A strangled laugh escapes him, quickly smothered. But the look he gives me is part exasperation, part fondness.

And it desperately makes me want to go back to how things were between us a few hours ago.

But I can’t give him that. Not anymore.

“Don’t worry,” I continue. “My family history includes beheaded queens and exiled monarchs, along with my sister trying to kill my brother, so it’ll take more than an unwitting terrorist agent in my security team to faze me.

It’s remarkable how quickly one can recalibrate expectations when your baseline is ‘my sister tried to murder my brother for a shiny hat.’ Really puts things in perspective. ”

The familiar rhythm of deflection and dark humor settles between us like a shared language. Some of the rigid tension in Eoin’s shoulders eases slightly.

It’s what I do, apparently. Face impossible situations with inappropriate levity.

Even when everything else between us has shifted into uncertain territory.

Eoin’s breathing steadies, and I watch as he pulls himself back from whatever edge he’d been teetering on.

It’s like watching someone remember how to exist in their own skin again.

“Pierce has connections throughout RaSP,” he says finally. “As head of Royalty and Specialist Protection, he controls the entire security apparatus. I have no idea who else might be compromised.”

A young family passes us, the children licking ice cream cones. My mind gallops, piecing together implications as we walk toward the far end of the lakefront.

“We need to go straight to the top. Call my brother.

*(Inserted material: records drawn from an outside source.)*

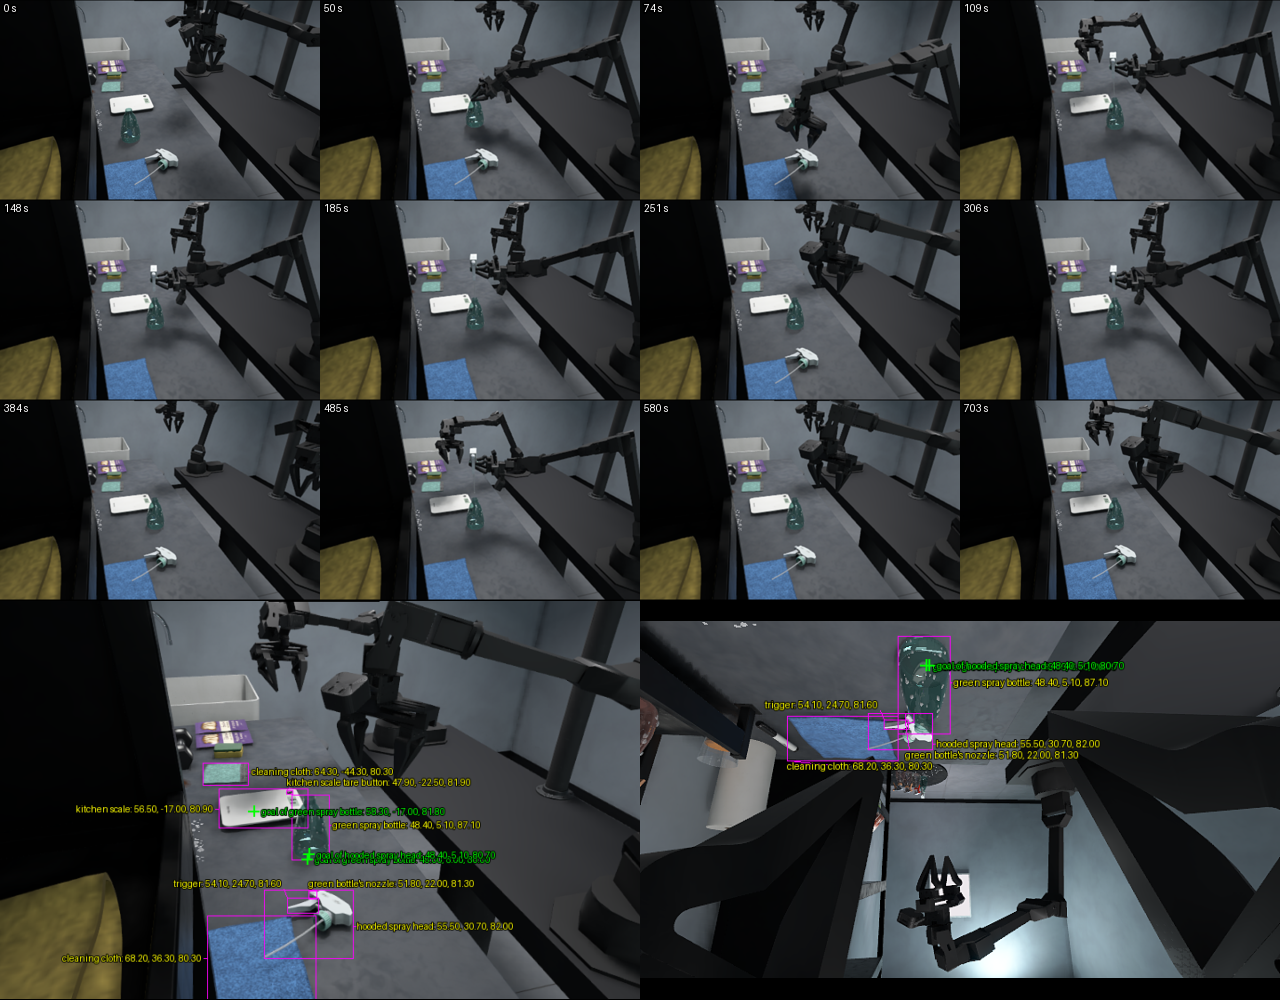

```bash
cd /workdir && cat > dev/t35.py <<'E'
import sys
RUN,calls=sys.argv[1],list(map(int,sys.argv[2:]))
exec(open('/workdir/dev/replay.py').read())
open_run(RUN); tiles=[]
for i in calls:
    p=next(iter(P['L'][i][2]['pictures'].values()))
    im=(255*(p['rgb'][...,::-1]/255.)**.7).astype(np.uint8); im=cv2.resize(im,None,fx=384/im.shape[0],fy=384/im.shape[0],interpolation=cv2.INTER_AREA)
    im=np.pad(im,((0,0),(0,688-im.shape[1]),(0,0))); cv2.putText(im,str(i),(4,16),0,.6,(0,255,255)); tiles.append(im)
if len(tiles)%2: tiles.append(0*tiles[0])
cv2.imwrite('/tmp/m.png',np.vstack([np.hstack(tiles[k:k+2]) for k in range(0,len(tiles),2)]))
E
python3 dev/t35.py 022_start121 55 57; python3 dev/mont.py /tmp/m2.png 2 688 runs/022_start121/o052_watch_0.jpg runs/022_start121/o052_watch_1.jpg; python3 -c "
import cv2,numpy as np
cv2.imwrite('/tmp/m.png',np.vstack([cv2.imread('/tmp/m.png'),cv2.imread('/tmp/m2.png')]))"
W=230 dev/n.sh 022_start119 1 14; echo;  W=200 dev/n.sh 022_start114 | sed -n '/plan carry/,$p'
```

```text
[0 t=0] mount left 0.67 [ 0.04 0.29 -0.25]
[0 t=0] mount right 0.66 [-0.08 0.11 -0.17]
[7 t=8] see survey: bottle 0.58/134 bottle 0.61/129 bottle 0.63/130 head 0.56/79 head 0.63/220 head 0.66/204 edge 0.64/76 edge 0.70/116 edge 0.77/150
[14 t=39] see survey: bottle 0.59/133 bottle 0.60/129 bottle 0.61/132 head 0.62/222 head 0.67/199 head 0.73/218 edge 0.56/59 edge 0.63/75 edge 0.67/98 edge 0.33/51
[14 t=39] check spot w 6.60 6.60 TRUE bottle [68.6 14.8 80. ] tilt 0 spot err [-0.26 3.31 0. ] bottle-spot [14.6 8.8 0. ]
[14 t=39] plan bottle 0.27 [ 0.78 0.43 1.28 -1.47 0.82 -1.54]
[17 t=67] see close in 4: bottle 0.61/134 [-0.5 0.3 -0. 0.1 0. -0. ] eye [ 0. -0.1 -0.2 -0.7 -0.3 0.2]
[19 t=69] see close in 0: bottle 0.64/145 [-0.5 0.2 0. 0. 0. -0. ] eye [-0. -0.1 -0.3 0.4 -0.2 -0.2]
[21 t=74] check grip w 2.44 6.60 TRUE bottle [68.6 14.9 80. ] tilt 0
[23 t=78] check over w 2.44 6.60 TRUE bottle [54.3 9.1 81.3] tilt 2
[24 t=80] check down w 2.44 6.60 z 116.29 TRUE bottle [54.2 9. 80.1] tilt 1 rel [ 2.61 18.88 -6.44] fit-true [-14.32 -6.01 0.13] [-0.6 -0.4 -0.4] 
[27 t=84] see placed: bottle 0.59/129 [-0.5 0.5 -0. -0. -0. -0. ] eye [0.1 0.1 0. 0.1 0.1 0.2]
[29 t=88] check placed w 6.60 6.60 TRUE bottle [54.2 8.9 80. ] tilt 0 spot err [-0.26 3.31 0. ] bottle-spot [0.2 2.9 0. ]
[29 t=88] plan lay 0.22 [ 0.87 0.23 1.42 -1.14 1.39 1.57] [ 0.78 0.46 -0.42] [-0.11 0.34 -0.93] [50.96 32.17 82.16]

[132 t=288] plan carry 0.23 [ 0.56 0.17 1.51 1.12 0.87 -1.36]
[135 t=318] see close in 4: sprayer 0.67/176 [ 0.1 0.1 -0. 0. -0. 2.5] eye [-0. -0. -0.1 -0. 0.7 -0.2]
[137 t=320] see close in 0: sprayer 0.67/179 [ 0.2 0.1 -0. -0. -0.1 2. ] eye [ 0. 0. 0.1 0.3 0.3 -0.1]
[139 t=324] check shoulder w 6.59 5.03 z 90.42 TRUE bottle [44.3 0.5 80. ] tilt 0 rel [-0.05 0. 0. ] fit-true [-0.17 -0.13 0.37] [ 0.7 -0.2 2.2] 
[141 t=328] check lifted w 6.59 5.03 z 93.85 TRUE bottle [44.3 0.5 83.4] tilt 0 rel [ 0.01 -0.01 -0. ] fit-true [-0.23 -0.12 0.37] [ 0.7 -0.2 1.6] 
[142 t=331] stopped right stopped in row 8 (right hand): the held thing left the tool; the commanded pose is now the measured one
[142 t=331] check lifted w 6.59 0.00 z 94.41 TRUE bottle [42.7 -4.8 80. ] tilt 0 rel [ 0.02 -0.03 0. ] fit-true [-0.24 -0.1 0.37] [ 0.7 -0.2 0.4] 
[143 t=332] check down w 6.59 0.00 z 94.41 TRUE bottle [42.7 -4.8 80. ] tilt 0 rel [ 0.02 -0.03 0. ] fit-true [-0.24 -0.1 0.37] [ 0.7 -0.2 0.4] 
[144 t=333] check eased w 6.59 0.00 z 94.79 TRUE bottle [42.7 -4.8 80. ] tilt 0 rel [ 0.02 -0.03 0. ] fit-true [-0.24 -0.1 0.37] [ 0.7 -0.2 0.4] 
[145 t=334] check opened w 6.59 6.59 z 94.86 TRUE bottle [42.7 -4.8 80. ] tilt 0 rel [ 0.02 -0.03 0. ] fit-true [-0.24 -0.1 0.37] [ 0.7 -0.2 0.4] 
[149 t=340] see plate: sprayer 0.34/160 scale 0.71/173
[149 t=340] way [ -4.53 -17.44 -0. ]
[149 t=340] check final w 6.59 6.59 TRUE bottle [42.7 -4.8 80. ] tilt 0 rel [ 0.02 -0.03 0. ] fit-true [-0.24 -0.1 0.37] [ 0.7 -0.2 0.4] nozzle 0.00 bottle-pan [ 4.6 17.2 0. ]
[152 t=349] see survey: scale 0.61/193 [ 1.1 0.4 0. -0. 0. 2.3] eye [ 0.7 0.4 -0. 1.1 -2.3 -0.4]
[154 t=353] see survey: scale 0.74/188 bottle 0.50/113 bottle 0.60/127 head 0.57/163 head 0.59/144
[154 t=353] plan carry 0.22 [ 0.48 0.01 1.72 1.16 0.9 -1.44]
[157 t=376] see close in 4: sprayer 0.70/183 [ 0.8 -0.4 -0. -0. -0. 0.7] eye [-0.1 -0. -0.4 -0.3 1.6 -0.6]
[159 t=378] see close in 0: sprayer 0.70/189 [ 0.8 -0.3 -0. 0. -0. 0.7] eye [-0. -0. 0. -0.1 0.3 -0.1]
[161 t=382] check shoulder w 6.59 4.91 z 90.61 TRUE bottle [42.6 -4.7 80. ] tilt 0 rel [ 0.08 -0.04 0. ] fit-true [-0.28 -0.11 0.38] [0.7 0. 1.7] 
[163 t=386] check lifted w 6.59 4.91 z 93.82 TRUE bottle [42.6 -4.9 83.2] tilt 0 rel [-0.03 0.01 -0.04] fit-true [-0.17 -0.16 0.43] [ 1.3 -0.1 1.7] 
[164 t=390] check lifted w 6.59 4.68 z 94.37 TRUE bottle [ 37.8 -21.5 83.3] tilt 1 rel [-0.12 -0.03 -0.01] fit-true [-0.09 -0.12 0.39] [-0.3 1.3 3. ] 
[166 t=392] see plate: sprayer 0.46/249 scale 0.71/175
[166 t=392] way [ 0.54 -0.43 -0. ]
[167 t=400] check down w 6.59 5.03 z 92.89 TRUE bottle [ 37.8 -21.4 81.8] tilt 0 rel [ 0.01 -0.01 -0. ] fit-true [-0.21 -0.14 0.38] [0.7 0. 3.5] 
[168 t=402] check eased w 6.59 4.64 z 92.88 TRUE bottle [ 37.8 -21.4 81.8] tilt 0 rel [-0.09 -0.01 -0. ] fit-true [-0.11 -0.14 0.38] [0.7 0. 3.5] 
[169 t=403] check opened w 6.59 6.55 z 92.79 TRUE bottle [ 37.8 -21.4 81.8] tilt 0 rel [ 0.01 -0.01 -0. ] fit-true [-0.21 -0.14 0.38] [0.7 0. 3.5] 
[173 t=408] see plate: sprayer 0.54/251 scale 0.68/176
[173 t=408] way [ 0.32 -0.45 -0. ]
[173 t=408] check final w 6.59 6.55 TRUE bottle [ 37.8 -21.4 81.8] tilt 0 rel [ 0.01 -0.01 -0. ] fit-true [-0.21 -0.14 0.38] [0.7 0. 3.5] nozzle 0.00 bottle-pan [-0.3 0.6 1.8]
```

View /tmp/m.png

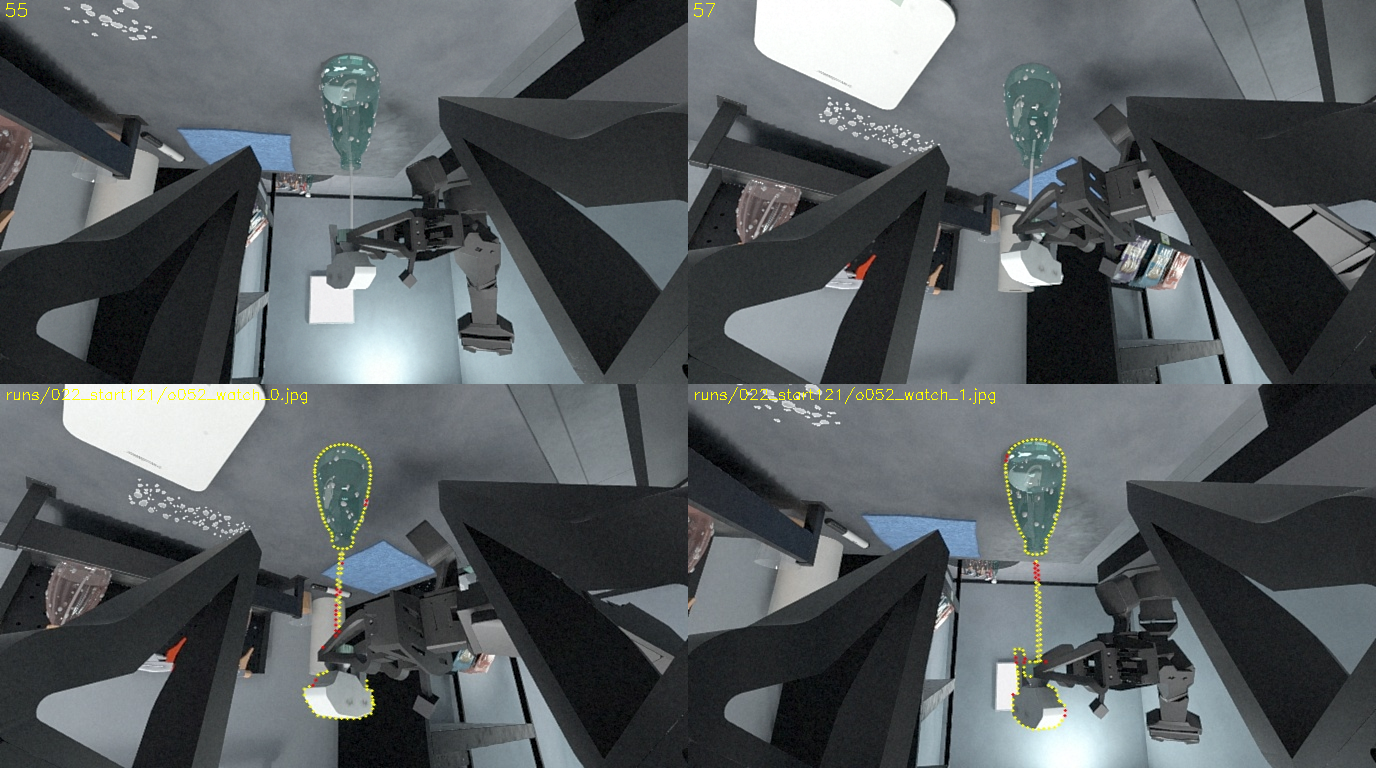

Callum and Oliver can activate resources that bypass RaSP entirely.”

Eoin hesitates, his stride faltering. “It’s my word against Pierce’s. He’s already told RaSP I took you off-grid with authorization. Now he’ll be frantically painting me as a rogue agent who’s kidnapped you.”

“Then we need proof to figure out what their endgame is,” I say.

“I need to keep you safe,” Eoin says. “I’ll drop you somewhere secure and then?—”

“We figure this out together.”

His eyes narrow, that familiar stubborn set to his jaw. “Nicholas, these people are dangerous. Pierce has connections everywhere. I need to?—”

“No, Officer O’Connell.” The formal title lands between us like a stone dropped in still water. I see him flinch, but I plunge on. “You don’t get to do anything. We’re in this together. You’ve asked me to trust you with my life, but you need to trust me back.”

We reach the car park, which is thankfully deserted in this quieter section of the lakefront.

Eoin pauses to meet my eyes. “I do trust you,” he says.

I swallow hard.

“We should find another vehicle,” I say abruptly, scanning the car park.

I immediately spot a dusty station wagon parked at the far end of the car park, camping gear strapped to its roof and stuffed in the boot. Practical. Anonymous. Perfect.

“That one.” I nod toward it. “I believe my royal tour has officially devolved into Grand Theft Auto: New Zealand Edition . Mother will be so proud.”

Eoin follows my gaze, studying it with professional assessment. “It’ll do.”

“From royal motorcades to stolen station wagons. If this continues, by next week, I’ll be escaping on a rusty bicycle with a broken bell,” I say.

“We’ve got to keep you alive to next week first,” Eoin says.

And on that cheery note, we cross the car park to steal yet another car.